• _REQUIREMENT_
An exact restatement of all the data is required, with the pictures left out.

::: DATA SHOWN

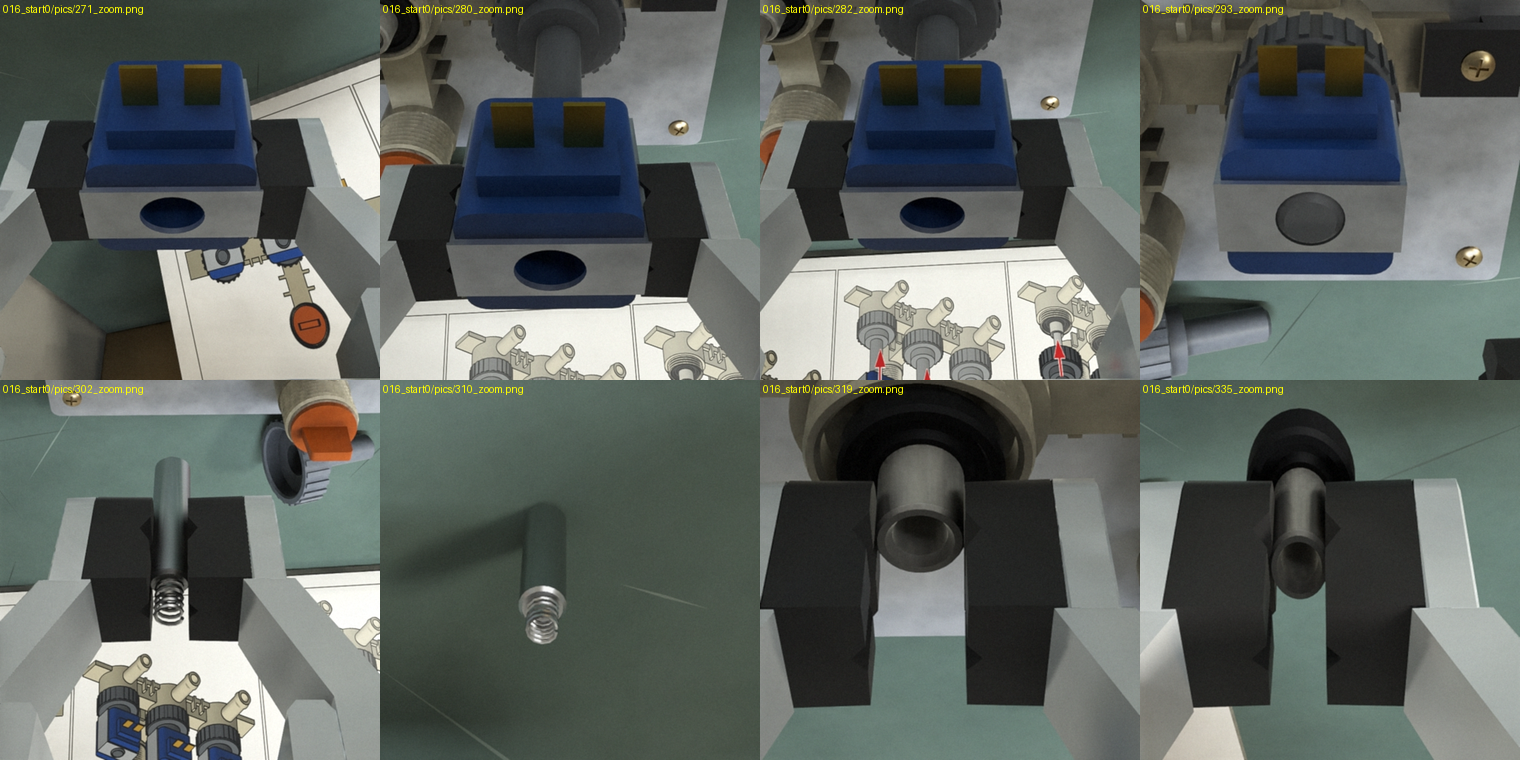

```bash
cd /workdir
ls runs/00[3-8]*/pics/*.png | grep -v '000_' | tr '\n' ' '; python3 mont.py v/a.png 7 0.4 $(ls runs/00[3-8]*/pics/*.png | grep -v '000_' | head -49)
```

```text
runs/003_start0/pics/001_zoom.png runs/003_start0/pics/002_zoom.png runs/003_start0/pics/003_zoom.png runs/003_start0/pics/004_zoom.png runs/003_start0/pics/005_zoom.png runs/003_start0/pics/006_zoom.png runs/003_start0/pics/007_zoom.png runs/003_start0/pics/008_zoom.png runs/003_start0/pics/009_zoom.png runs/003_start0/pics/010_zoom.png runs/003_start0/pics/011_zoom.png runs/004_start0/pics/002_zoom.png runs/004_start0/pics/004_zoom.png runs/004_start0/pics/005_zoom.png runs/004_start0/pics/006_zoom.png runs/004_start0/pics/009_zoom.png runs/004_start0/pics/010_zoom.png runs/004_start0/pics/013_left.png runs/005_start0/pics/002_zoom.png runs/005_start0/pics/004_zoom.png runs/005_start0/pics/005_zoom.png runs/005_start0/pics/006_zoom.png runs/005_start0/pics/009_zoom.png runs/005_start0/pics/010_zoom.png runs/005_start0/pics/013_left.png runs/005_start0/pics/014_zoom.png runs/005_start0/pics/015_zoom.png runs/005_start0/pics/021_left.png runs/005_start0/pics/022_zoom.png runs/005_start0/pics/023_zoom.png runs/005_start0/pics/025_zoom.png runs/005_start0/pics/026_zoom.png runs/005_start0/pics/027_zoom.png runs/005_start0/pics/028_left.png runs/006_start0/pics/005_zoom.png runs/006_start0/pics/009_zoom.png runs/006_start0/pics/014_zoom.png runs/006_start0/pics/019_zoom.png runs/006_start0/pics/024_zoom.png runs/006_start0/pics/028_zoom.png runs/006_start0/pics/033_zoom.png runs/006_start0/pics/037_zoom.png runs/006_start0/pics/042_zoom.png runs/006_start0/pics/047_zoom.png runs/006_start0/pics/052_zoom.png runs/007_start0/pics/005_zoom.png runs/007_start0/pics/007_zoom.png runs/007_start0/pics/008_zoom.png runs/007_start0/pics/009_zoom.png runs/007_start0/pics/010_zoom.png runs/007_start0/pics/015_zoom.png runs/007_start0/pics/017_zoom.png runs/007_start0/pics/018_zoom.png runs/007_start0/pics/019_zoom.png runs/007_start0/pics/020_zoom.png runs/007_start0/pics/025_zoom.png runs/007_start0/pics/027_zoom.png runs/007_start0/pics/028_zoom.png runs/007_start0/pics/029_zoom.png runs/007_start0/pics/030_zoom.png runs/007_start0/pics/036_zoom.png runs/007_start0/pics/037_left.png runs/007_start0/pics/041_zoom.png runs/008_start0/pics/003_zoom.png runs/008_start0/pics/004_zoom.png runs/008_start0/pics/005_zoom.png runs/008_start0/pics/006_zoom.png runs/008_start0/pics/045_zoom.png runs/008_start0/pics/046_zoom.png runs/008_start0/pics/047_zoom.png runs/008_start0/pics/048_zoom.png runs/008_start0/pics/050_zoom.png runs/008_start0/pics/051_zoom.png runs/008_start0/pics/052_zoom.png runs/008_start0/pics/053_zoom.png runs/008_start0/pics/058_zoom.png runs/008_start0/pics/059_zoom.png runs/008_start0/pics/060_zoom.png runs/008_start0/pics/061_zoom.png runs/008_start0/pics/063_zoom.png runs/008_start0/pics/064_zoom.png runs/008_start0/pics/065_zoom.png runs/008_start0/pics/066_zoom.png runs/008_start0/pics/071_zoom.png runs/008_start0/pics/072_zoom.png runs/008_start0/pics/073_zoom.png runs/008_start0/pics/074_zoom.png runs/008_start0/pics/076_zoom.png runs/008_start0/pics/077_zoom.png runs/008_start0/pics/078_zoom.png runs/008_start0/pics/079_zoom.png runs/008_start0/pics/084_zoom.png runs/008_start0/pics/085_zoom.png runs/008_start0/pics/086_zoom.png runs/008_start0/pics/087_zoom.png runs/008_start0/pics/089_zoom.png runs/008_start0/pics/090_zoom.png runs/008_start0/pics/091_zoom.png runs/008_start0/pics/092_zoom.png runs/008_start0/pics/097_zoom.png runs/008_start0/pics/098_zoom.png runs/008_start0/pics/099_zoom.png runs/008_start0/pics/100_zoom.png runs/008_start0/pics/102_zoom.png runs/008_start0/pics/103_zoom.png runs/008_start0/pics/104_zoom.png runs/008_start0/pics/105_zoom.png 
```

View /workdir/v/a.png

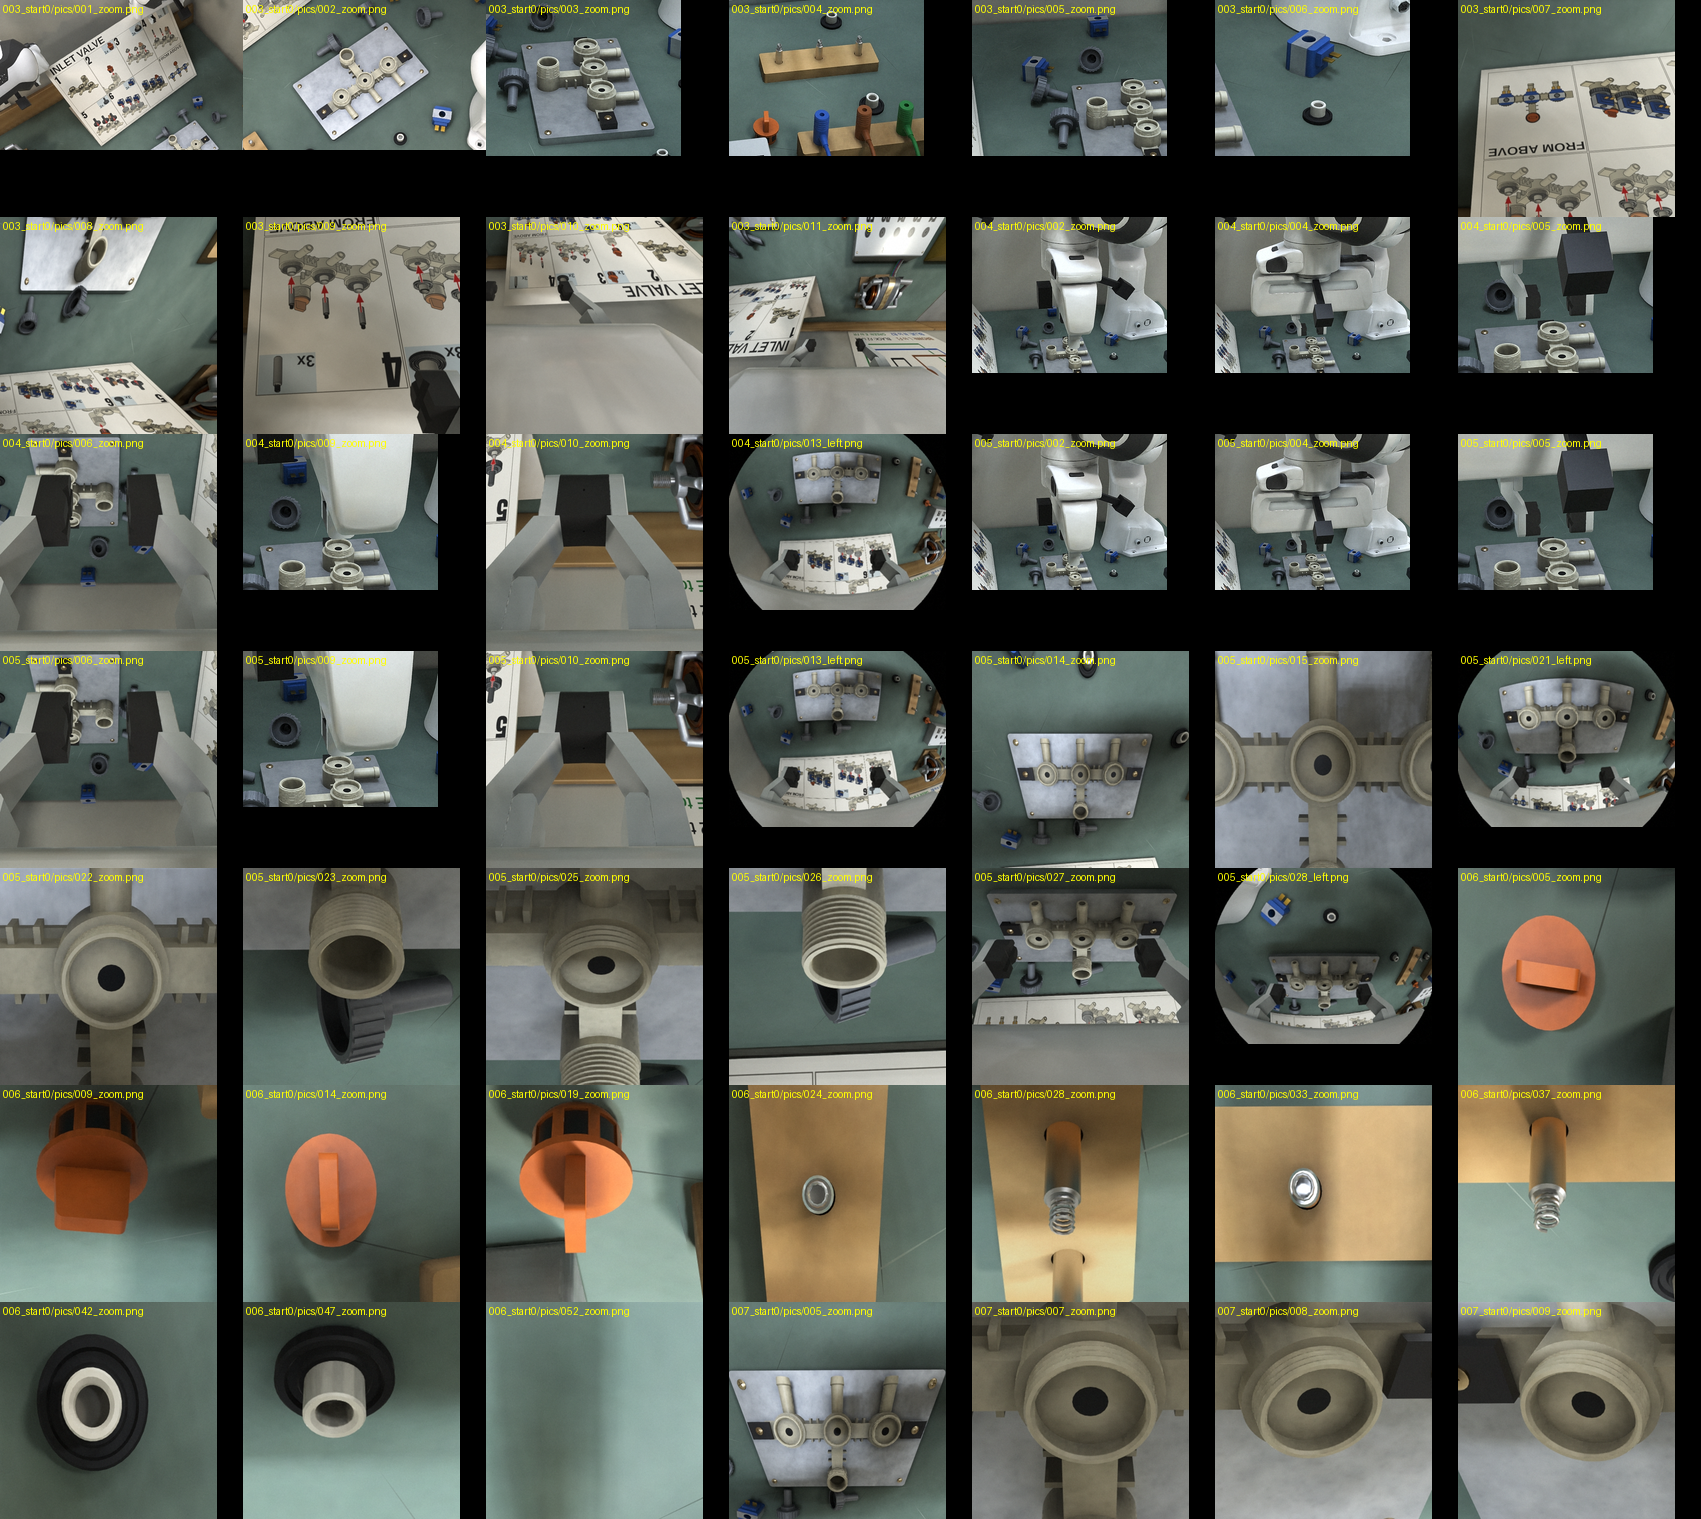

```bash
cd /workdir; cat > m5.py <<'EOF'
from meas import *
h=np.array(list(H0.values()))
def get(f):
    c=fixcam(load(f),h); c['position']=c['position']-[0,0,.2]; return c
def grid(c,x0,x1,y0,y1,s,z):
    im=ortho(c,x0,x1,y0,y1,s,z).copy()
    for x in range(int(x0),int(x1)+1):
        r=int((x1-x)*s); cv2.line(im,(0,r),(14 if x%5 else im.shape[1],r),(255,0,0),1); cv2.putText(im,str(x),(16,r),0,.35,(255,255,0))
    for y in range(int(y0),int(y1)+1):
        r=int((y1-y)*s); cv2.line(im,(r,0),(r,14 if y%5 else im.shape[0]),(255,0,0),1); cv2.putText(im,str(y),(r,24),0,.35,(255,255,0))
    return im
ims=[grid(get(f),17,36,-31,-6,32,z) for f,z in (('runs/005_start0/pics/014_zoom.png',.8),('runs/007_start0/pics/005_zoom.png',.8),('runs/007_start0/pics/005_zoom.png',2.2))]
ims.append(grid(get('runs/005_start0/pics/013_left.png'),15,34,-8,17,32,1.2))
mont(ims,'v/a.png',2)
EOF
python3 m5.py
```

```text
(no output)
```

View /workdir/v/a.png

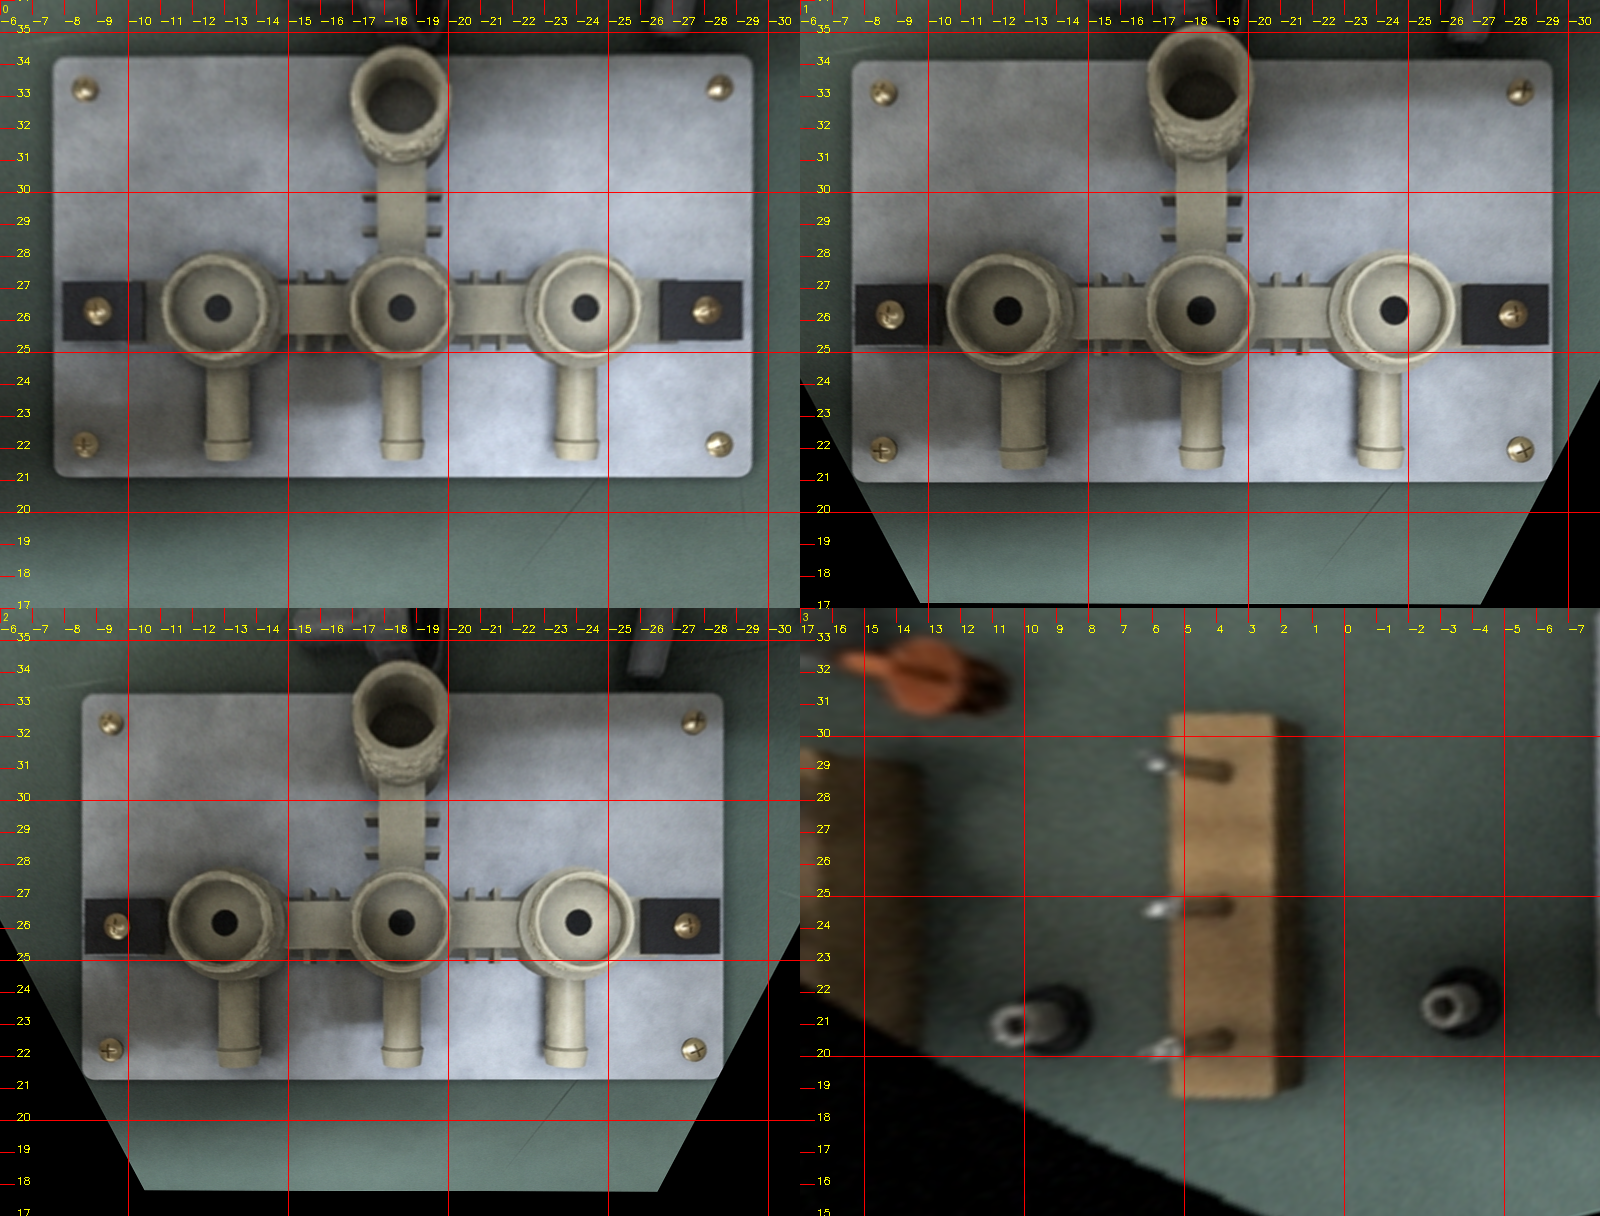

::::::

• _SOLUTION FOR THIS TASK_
```bash
cd /workdir
ls runs/00[3-8]*/pics/*.png | grep -v '000_' | tr '\n' ' '; python3 mont.py v/a.png 7 0.4 $(ls runs/00[3-8]*/pics/*.png | grep -v '000_' | head -49)
```

```text
runs/003_start0/pics/001_zoom.png runs/003_start0/pics/002_zoom.png runs/003_start0/pics/003_zoom.png runs/003_start0/pics/004_zoom.png runs/003_start0/pics/005_zoom.png runs/003_start0/pics/006_zoom.png runs/003_start0/pics/007_zoom.png runs/003_start0/pics/008_zoom.png runs/003_start0/pics/009_zoom.png runs/003_start0/pics/010_zoom.png runs/003_start0/pics/011_zoom.png runs/004_start0/pics/002_zoom.png runs/004_start0/pics/004_zoom.png runs/004_start0/pics/005_zoom.png runs/004_start0/pics/006_zoom.png runs/004_start0/pics/009_zoom.png runs/004_start0/pics/010_zoom.png runs/004_start0/pics/013_left.png runs/005_start0/pics/002_zoom.png runs/005_start0/pics/004_zoom.png runs/005_start0/pics/005_zoom.png runs/005_start0/pics/006_zoom.png runs/005_start0/pics/009_zoom.png runs/005_start0/pics/010_zoom.png runs/005_start0/pics/013_left.png runs/005_start0/pics/014_zoom.png runs/005_start0/pics/015_zoom.png runs/005_start0/pics/021_left.png runs/005_start0/pics/022_zoom.png runs/005_start0/pics/023_zoom.png runs/005_start0/pics/025_zoom.png runs/005_start0/pics/026_zoom.png runs/005_start0/pics/027_zoom.png runs/005_start0/pics/028_left.png runs/006_start0/pics/005_zoom.png runs/006_start0/pics/009_zoom.png runs/006_start0/pics/014_zoom.png runs/006_start0/pics/019_zoom.png runs/006_start0/pics/024_zoom.png runs/006_start0/pics/028_zoom.png runs/006_start0/pics/033_zoom.png runs/006_start0/pics/037_zoom.png runs/006_start0/pics/042_zoom.png runs/006_start0/pics/047_zoom.png runs/006_start0/pics/052_zoom.png runs/007_start0/pics/005_zoom.png runs/007_start0/pics/007_zoom.png runs/007_start0/pics/008_zoom.png runs/007_start0/pics/009_zoom.png runs/007_start0/pics/010_zoom.png runs/007_start0/pics/015_zoom.png runs/007_start0/pics/017_zoom.png runs/007_start0/pics/018_zoom.png runs/007_start0/pics/019_zoom.png runs/007_start0/pics/020_zoom.png runs/007_start0/pics/025_zoom.png runs/007_start0/pics/027_zoom.png runs/007_start0/pics/028_zoom.png runs/007_start0/pics/029_zoom.png runs/007_start0/pics/030_zoom.png runs/007_start0/pics/036_zoom.png runs/007_start0/pics/037_left.png runs/007_start0/pics/041_zoom.png runs/008_start0/pics/003_zoom.png runs/008_start0/pics/004_zoom.png runs/008_start0/pics/005_zoom.png runs/008_start0/pics/006_zoom.png runs/008_start0/pics/045_zoom.png runs/008_start0/pics/046_zoom.png runs/008_start0/pics/047_zoom.png runs/008_start0/pics/048_zoom.png runs/008_start0/pics/050_zoom.png runs/008_start0/pics/051_zoom.png runs/008_start0/pics/052_zoom.png runs/008_start0/pics/053_zoom.png runs/008_start0/pics/058_zoom.png runs/008_start0/pics/059_zoom.png runs/008_start0/pics/060_zoom.png runs/008_start0/pics/061_zoom.png runs/008_start0/pics/063_zoom.png runs/008_start0/pics/064_zoom.png runs/008_start0/pics/065_zoom.png runs/008_start0/pics/066_zoom.png runs/008_start0/pics/071_zoom.png runs/008_start0/pics/072_zoom.png runs/008_start0/pics/073_zoom.png runs/008_start0/pics/074_zoom.png runs/008_start0/pics/076_zoom.png runs/008_start0/pics/077_zoom.png runs/008_start0/pics/078_zoom.png runs/008_start0/pics/079_zoom.png runs/008_start0/pics/084_zoom.png runs/008_start0/pics/085_zoom.png runs/008_start0/pics/086_zoom.png runs/008_start0/pics/087_zoom.png runs/008_start0/pics/089_zoom.png runs/008_start0/pics/090_zoom.png runs/008_start0/pics/091_zoom.png runs/008_start0/pics/092_zoom.png runs/008_start0/pics/097_zoom.png runs/008_start0/pics/098_zoom.png runs/008_start0/pics/099_zoom.png runs/008_start0/pics/100_zoom.png runs/008_start0/pics/102_zoom.png runs/008_start0/pics/103_zoom.png runs/008_start0/pics/104_zoom.png runs/008_start0/pics/105_zoom.png 
```

View /workdir/v/a.png


```bash
cd /workdir; cat > m5.py <<'EOF'
from meas import *
h=np.array(list(H0.values()))
def get(f):
    c=fixcam(load(f),h); c['position']=c['position']-[0,0,.2]; return c
def grid(c,x0,x1,y0,y1,s,z):
    im=ortho(c,x0,x1,y0,y1,s,z).copy()
    for x in range(int(x0),int(x1)+1):
        r=int((x1-x)*s); cv2.line(im,(0,r),(14 if x%5 else im.shape[1],r),(255,0,0),1); cv2.putText(im,str(x),(16,r),0,.35,(255,255,0))
    for y in range(int(y0),int(y1)+1):
        r=int((y1-y)*s); cv2.line(im,(r,0),(r,14 if y%5 else im.shape[0]),(255,0,0),1); cv2.putText(im,str(y),(r,24),0,.35,(255,255,0))
    return im
ims=[grid(get(f),17,36,-31,-6,32,z) for f,z in (('runs/005_start0/pics/014_zoom.png',.8),('runs/007_start0/pics/005_zoom.png',.8),('runs/007_start0/pics/005_zoom.png',2.2))]
ims.append(grid(get('runs/005_start0/pics/013_left.png'),15,34,-8,17,32,1.2))
mont(ims,'v/a.png',2)
EOF
python3 m5.py
```

```text
(no output)
```

View /workdir/v/a.png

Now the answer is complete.